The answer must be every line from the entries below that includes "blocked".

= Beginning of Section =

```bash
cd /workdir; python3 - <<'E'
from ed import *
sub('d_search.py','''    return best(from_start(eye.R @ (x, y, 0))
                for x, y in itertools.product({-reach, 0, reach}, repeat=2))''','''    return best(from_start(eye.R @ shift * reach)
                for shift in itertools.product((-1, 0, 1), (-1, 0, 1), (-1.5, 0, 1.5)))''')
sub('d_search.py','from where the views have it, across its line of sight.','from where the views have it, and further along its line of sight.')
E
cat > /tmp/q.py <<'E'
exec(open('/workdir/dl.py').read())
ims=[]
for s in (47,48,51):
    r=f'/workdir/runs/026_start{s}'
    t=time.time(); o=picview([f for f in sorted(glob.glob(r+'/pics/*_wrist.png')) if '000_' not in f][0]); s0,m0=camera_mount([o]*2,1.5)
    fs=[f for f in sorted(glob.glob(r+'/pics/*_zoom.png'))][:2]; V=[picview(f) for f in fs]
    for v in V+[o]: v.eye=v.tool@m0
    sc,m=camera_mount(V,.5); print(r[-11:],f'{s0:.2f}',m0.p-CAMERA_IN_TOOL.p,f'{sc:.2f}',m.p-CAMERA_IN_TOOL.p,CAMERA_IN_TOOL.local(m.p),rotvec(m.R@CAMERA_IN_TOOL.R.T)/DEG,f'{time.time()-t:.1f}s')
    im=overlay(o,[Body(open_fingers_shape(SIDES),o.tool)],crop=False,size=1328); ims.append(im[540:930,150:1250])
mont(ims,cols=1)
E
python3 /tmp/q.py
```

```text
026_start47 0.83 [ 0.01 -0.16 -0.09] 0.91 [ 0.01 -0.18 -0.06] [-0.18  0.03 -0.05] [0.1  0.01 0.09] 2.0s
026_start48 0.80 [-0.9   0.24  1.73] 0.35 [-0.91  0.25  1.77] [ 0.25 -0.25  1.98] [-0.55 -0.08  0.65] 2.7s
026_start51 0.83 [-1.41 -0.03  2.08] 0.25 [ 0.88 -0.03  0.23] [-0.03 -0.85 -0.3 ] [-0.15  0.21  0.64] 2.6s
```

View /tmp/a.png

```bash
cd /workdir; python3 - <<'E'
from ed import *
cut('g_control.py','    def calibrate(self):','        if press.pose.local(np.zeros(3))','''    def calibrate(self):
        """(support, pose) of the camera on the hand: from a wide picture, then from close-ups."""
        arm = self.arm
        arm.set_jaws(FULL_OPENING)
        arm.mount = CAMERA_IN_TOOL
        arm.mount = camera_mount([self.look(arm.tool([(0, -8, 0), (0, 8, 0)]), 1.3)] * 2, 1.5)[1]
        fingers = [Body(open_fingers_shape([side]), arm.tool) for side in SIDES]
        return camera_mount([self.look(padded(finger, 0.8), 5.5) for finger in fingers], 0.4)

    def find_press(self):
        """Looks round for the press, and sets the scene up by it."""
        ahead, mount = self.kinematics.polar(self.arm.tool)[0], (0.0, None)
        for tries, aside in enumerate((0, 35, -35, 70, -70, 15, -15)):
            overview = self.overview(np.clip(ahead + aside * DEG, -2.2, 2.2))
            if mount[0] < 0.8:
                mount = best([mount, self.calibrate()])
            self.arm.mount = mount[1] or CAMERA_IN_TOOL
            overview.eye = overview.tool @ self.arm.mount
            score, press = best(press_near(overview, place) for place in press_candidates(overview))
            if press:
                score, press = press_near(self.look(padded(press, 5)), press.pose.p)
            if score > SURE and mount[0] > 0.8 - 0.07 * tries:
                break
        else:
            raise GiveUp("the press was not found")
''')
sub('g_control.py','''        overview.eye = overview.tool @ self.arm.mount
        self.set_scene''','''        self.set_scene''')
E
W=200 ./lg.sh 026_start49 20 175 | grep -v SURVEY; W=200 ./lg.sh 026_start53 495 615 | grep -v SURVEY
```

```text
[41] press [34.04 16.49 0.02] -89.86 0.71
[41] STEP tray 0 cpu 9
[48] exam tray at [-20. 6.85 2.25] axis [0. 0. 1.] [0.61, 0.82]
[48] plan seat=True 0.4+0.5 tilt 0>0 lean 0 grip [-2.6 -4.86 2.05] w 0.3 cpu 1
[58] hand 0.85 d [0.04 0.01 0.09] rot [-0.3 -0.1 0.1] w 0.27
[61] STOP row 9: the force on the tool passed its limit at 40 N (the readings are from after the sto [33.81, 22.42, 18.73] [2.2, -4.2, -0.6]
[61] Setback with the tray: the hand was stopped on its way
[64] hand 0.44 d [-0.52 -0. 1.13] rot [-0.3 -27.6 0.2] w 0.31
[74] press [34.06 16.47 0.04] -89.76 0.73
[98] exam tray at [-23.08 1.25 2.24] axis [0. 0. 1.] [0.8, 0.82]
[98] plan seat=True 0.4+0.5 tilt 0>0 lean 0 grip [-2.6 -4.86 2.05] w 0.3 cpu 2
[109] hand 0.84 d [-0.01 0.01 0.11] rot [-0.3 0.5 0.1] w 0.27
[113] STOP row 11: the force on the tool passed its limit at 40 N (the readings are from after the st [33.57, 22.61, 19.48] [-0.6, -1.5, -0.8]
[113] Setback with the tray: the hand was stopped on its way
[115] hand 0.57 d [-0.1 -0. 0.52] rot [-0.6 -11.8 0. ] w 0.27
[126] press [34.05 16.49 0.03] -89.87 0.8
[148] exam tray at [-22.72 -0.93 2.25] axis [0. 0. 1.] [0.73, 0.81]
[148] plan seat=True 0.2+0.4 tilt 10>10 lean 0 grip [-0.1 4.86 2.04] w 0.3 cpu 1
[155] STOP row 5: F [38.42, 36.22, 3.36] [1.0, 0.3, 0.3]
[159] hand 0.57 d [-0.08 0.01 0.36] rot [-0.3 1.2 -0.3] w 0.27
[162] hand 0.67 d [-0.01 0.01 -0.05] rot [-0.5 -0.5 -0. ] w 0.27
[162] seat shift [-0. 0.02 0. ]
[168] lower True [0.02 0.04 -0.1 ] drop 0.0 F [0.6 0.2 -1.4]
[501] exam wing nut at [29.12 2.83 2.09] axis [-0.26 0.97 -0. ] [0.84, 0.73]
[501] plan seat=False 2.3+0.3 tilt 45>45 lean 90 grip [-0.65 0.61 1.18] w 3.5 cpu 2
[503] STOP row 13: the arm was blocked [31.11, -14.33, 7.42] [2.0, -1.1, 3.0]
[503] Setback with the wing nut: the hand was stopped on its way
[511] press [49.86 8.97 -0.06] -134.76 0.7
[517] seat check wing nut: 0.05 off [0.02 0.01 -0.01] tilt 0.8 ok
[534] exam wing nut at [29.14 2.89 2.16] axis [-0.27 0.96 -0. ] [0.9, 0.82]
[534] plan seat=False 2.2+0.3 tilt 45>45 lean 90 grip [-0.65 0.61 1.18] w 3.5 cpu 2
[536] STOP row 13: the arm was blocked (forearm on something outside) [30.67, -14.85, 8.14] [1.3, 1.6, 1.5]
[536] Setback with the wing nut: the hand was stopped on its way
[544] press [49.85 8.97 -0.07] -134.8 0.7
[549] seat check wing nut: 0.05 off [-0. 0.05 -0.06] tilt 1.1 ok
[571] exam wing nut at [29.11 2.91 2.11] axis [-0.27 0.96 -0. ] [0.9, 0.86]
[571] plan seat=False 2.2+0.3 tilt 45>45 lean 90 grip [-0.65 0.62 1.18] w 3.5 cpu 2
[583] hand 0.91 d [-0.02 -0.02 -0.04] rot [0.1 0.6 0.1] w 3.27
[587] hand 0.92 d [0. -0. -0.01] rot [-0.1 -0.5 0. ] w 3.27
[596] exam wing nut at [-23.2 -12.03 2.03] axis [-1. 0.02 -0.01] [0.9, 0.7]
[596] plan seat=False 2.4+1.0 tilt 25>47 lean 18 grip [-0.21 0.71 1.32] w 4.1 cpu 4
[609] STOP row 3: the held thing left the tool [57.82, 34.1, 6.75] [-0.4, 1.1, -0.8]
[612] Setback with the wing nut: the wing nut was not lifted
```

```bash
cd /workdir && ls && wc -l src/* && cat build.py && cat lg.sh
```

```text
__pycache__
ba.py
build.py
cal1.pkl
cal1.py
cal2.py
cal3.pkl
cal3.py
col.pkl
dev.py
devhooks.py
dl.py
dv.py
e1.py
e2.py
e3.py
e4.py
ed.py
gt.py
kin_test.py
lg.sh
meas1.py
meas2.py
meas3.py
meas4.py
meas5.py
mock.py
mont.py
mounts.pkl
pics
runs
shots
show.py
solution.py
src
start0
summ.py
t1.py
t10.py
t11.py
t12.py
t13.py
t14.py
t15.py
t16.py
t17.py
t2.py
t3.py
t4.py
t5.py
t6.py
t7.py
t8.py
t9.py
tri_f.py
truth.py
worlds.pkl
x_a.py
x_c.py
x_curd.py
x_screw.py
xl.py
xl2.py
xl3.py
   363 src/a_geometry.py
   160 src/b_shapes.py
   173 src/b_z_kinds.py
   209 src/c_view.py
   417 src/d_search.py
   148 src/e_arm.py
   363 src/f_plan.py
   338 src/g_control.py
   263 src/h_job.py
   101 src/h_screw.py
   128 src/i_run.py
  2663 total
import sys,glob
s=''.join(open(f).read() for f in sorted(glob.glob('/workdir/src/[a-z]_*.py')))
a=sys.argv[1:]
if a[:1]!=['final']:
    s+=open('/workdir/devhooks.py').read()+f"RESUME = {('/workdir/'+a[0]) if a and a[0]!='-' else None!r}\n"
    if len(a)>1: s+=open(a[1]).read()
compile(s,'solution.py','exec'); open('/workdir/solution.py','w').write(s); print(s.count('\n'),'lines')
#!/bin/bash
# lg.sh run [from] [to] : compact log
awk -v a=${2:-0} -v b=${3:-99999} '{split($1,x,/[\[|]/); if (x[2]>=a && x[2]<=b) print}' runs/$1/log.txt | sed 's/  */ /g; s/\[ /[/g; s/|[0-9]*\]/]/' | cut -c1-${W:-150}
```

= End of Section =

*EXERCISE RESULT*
[503] STOP row 13: the arm was blocked [31.11, -14.33, 7.42] [2.0, -1.1, 3.0]
[536] STOP row 13: the arm was blocked (forearm on something outside) [30.67, -14.85, 8.14] [1.3, 1.6, 1.5]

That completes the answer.